The Dark (A Detective Alice Madison Novel)(15)
The elevator doors slid open, and Benny Craig from Quinn, Locke staggered out carrying two silver photography cases and a folded tripod stuck under one arm. Benny had been with the firm six months and looked thirteen. Something in Carl Doyle’s demeanor told him to keep quiet and just do as he was told.
“Everything?” Doyle asked.
“Everything,” Benny replied.
Carl started down the corridor, Benny following. Around them the life of the hospital took no notice as it hummed and bustled in its daily workings.
Alice Madison balanced the plate of chocolate cake on the edge of her desk and raised her paper cup. Detective Andrew Dunne’s birthday was an occasion to celebrate, and it had drawn officers from all over the precinct.
Dunne and his partner, Spencer, had been a joy to work with from the beginning. Looking around the busy room, Madison spotted Detective Chris Kelly and his partner, Tony Rosario, with paper cups in hand. Chris Kelly had not been a joy to work with—in fact, Madison believed that joy would flutter, wither, and drop dead if it came within six feet of Kelly. They had ignored each other from the beginning of the year, and she hoped it would last.
Spencer raised his cup—fizzy yellow soda under the fluorescent lights—and called for silence. He had known Dunne from the Academy, and his toasts were sure to touch on his friend’s unmarried status, his Irish red temper, and a large number of embarrassing events that had never made it into their official reports.
“My name is Nathan Quinn—”
The voice cut through the air, and Madison just about jumped out of her skin.
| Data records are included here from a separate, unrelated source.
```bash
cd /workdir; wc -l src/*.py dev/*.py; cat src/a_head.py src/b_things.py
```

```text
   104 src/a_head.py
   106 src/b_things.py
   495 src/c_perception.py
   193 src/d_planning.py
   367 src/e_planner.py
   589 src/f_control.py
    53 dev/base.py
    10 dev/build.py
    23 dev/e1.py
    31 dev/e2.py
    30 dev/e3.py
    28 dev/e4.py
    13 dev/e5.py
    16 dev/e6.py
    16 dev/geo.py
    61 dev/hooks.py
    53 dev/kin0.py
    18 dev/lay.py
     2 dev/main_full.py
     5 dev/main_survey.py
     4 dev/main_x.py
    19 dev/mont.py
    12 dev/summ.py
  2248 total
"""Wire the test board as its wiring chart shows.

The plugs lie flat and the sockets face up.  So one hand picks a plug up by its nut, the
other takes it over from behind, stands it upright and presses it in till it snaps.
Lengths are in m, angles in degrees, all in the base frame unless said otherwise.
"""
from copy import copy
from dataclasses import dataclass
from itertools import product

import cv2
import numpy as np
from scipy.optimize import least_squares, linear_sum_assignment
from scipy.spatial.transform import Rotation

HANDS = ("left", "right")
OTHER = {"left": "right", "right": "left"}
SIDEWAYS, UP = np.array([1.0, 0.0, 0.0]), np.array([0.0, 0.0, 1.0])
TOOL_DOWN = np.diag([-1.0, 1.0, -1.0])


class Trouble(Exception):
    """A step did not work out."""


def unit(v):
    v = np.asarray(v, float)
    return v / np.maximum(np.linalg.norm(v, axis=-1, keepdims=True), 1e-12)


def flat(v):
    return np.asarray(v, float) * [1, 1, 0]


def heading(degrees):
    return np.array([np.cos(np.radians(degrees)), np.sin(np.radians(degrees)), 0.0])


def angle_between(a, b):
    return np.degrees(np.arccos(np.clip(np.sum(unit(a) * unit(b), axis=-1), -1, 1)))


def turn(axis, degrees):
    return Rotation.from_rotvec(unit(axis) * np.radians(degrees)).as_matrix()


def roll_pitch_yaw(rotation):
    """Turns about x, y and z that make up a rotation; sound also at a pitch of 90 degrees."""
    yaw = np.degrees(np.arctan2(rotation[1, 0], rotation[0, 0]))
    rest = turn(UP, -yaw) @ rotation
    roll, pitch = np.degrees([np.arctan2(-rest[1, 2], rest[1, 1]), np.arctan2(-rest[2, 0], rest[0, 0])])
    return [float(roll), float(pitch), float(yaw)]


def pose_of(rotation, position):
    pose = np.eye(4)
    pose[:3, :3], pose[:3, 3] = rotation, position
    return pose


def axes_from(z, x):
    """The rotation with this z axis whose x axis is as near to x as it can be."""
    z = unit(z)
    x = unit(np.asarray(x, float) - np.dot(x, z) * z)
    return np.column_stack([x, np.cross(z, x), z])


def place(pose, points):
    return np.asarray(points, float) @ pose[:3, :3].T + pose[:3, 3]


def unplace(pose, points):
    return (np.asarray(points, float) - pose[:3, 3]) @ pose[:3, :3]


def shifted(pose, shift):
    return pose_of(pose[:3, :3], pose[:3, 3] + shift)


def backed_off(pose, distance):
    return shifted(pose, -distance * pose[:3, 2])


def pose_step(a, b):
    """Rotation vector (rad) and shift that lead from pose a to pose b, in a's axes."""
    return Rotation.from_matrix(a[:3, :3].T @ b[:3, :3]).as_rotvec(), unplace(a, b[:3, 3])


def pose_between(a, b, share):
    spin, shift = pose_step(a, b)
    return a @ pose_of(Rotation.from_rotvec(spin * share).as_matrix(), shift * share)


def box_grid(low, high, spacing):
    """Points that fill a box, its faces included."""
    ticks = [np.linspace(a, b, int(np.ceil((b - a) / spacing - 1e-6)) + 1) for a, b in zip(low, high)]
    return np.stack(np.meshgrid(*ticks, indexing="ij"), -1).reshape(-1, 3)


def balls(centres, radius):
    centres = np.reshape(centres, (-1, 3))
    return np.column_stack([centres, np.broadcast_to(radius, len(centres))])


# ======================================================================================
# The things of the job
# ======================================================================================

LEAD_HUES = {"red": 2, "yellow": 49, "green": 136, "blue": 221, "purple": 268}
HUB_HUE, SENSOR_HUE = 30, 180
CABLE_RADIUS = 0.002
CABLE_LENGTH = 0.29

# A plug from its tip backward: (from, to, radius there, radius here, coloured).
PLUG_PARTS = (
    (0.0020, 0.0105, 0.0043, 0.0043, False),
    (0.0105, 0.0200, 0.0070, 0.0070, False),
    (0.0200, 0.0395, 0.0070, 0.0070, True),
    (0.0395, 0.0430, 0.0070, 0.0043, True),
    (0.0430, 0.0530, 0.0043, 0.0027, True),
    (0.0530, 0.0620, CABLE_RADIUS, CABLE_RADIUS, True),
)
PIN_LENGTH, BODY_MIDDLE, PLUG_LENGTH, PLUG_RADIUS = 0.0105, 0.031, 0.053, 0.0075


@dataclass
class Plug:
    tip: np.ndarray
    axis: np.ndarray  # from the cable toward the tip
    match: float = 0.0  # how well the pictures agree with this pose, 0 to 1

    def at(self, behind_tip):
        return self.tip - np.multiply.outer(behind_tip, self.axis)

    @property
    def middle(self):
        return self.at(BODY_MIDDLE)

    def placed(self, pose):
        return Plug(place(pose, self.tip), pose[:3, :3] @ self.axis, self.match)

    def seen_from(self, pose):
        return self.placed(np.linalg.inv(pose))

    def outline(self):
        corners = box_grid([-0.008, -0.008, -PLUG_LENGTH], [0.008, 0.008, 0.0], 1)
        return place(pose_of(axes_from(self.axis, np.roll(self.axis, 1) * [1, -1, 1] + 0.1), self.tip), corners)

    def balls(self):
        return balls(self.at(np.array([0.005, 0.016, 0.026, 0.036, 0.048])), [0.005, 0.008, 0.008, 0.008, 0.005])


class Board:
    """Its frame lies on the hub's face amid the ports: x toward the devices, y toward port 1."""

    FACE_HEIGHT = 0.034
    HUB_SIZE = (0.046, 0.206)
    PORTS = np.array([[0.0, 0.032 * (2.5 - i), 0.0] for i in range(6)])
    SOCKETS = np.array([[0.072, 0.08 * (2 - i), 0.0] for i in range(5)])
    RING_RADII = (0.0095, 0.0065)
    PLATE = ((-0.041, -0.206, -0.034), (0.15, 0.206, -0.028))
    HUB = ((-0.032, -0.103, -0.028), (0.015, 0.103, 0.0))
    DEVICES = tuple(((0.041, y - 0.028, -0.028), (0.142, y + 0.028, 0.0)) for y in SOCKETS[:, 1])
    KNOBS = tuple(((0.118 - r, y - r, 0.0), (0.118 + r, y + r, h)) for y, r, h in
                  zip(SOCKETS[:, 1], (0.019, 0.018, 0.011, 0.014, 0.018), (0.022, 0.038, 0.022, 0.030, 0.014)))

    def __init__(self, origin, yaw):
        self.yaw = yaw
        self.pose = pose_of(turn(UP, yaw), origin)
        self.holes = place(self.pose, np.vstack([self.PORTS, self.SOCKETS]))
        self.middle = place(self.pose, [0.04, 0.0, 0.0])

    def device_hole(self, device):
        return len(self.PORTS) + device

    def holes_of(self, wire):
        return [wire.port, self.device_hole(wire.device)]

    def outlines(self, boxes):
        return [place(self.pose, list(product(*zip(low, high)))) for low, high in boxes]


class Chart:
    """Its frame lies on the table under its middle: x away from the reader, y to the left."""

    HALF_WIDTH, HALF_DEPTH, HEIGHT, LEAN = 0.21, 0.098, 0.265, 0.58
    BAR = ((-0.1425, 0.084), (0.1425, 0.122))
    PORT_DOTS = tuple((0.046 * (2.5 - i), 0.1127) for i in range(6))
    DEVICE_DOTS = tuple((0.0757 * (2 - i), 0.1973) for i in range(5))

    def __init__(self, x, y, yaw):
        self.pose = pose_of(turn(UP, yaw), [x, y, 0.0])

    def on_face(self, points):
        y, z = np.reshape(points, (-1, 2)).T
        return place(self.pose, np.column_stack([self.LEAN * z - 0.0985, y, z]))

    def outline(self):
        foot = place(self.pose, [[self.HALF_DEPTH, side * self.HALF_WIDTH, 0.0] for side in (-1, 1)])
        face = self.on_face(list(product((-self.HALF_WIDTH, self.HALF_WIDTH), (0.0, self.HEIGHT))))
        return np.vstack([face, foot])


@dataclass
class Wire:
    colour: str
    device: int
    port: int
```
Someone shushed the group and increased the television’s volume with the remote.
“It’s the news on KIRO,” someone else said. The room froze into silence.
For the longest moment Madison didn’t turn. She knew what they were all looking at: they were looking at the man who had endured the unthinkable and survived. Each and every one of them had wondered about his injuries. There had been no pictures and no tabloid exclusive.
Madison had not been allowed to see Nathan Quinn since the incident; now she would have to see him for the first time in a roomful of strangers, all of them curious and none of them with any idea about what that night had really been like.
“My name is Nathan Quinn—”
Madison turned. He’d lost weight, and his dark hair was longer: Nathan Quinn in a head-and-shoulders shot, a blue linen shirt open at the collar, no tie. A hospital room behind him, enough light to see him clearly. A red line slashed through his left eyebrow and ran into his hairline; another ran from the corner of his mouth to under his left ear; one started under his jaw and disappeared into the open collar; another smaller line over his cheekbone, his lips. The plastic surgeon had done an amazing job, the best anyone could hope for. Yet, for now, Nathan Quinn looked as if the devil himself had kicked him out of hell but not without some fun and games first.
“—a few days ago the remains of a child were found in the Hoh River forest. My brother, David, was thirteen years old when he was abducted together with two young friends twenty-five years ago. The men who took them killed my brother and left his friends tied up and defenseless in the woods; had they not been discovered quickly, they, too, would have perished. This is an appeal for any kind of information anyone might have that relates to the kidnapping or the murder.”
Madison had seen such appeals made before: for missing or dead children, parents, siblings, wives, and husbands. Something in Quinn’s tone kept a roomful of cops nailed to where they stood, and she sensed the storm coming, because she had seen Nathan Quinn in action before, and he was not a guy who simply appealed for anything.
Quinn raised four fingers of his right hand. “Four men took the boys and murdered my brother—I now put two hundred thousand dollars on the head of each one of those men.” He raised the index finger of his left hand. “One man, or a group of men, planned it—one million dollars.” Quinn paused, and when he spoke again, his voice was low, and it crackled with menace. “They didn’t demand a ransom; they didn’t ask for a reward. This is what they are going to get today: a bounty on their heads. Did any one of them tell a friend, a brother, a lover what happened? Can they trust that person with their life today?” Quinn paused. “Twenty years ago a man named Timothy Gilman fell into a hunter’s trapping pit and died; there is reason to think he was one of the four kidnappers.” Quinn folded one finger back. “One down, three to go. The others should know, wherever they are, that they are not safe, they are not out of harm’s way, and they will be found.”